"Far from idleness being the root of all evil, it is rather the only true good." - Soren Kierkegaard
It seems this blog increasingly is a defense of idleness, not that idleness needs for me to defend it. At any rate, this time of the year, in particular -- the holidays, the holy days, the black days, the dark days, the feast days, the days of light and delight -- it seems that there is a force behind us with a whip that demands busy, over-commitment. Already, with Thanksgiving behind us now, we might be in full gear to drive our lives to collapse. This is something that I am increasingly rejecting, year-by-year, because it gets in the way of my observing nature's show, the changes in my children or really being able to listen to the silent night.
It used to be that I loved the holidays because they allowed me to really be a show-off. I was one of those people who gets the cards out, who decorates the house to the nines, who throws parties, wraps every present with fancy bows, does secret Santa, decorates cookies, makes new ornaments every year, and fills advent calendars with little gifts every day and a scavenger hunt on Christmas Eve, goes to every Christmas concert, ballet and school fundraiser. I was higher than a kite on the sparkle. The holidays were a full-time job from November 1st through New Years, and then I was sick for the month of January. I determined about 15 years ago that part of the problem was that I was allergic to the mold that grows on cut Christmas trees and so I invested in a beautiful fake Douglas Fir that fooled even old timers in Oregon. It lasted for 12 years before losing enough of it's fancy needles that it needed to be replaced. But, this fake tree only allowed me to start the holiday madness sooner, and then I was still sick for the month of January due to pure exhaustion.
My children remember "that me" well enough that they're a little stung that I threw away the advent calendar last year and replaced it with cards that could be opened to pictures...it was not the same. So I found out what mattered to them. They wonder where are the parties for organized caroling? There must be a free Handel's Messiah Sing-Along that we can go to this year. The last four years have been the great reduction, and enough so that I wonder at my own former insanity. I no longer send many Christmas cards - maybe only a dozen -- if I can get to them. I don't even send personalized emails - though that was a transitional mode that loosened me from the tradition. I apologize and post a big "happy..." on the day and that is good enough.
The residual guilt pile is melting as the years go by. It is not at all that I'm a Scrooge or a Grinch. I am not a Bah-Humbug. I love this time of year still, and I praise every one's well-being. I still love all of my friends and family, too. It's just that I love myself a little better than I used to love myself. I see that love doesn't require me to always be "The Giving Tree".
Initially, the let go began because I was, frankly, broke, and I'm still too broke to do all that I used to try to do even if I spread it out the entire year. I simply don't have much extra to give still. I try to make up for lack of cash with giving my time, either by making gifts or spending time with others, but have discovered that there actually isn't enough extra time to make up for the lack of wrapped gifts no matter the strategy.
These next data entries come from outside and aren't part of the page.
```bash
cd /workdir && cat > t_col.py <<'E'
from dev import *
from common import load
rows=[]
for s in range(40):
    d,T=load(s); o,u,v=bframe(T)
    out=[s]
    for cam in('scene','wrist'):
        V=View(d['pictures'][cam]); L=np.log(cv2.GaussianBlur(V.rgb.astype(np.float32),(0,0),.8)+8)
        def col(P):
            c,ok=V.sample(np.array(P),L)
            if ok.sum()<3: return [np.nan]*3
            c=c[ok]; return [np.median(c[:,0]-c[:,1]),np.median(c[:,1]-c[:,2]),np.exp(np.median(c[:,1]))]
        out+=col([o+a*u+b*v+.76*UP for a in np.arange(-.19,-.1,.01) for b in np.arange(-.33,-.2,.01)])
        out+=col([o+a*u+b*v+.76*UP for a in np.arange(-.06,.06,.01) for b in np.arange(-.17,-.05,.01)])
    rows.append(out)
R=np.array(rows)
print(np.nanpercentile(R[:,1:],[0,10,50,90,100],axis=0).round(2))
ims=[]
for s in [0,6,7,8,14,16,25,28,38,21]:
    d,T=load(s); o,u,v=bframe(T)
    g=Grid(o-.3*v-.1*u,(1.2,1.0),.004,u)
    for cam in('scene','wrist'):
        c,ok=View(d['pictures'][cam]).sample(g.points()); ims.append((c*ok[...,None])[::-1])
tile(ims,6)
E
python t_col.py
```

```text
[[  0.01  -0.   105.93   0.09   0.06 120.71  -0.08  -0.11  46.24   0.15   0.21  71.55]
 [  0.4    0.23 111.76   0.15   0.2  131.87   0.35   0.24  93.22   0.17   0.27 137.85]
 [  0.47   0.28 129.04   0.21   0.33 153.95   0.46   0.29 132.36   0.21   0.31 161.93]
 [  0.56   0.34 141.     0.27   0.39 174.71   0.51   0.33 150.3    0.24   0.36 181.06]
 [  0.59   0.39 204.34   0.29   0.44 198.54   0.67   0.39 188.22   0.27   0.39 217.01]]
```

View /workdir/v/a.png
So, I have come to accept that doing my best is good enough, and that doing my best means not letting go of my personal strivings even through the holidays. This allows me to occasionally experience honest good cheer and peace on earth.
This year I will spend time reading to my kids, even though my daughter will argue that she's too old to be read to, and then I'll ask them to read to me. We'll feed the wintering Canadian geese at our little lake. We'll play board games and cards by candlelight, and share memories of those insane times and laugh. We'll have donuts for Hanukah, and gingerbread for Christmas. There will be some traditions that will come back -- the advent calendar of felt I was so happy to find is already hanging waiting to be filled with little things that surprise them. We'll cook a special meal together, and bake cookies when we have a chance. School projects will be priorities, and congratulations for a job well done may include a special treat. Christmas morning will be de-emphasized for gifts and emphasized for time with family to relax and be together with nothing looming over our heads that has to be done. And, I will continue to write first, and celebrate after.
I look to the trees, those who hibernate, naked in the cold winds, those who are evergreen, distant palms waving over warm seas, and even those imitations made of paper and plastic and electric lights, and see their beauty is absolute stillness. I think of the thousands of Madonna's curled around their babies in paintings and frescoes and see their peace in focused attention. I remember the oil lamps of my ancestors lighting their windows as a sign of faith that goodness always underlies experience. All of these symbols are quiet and gentle, and I choose to emulate them and turn my back against the raging winds around me. Bundled up, I look up to the stars each night, earlier and earlier, and wish for love to be my guide.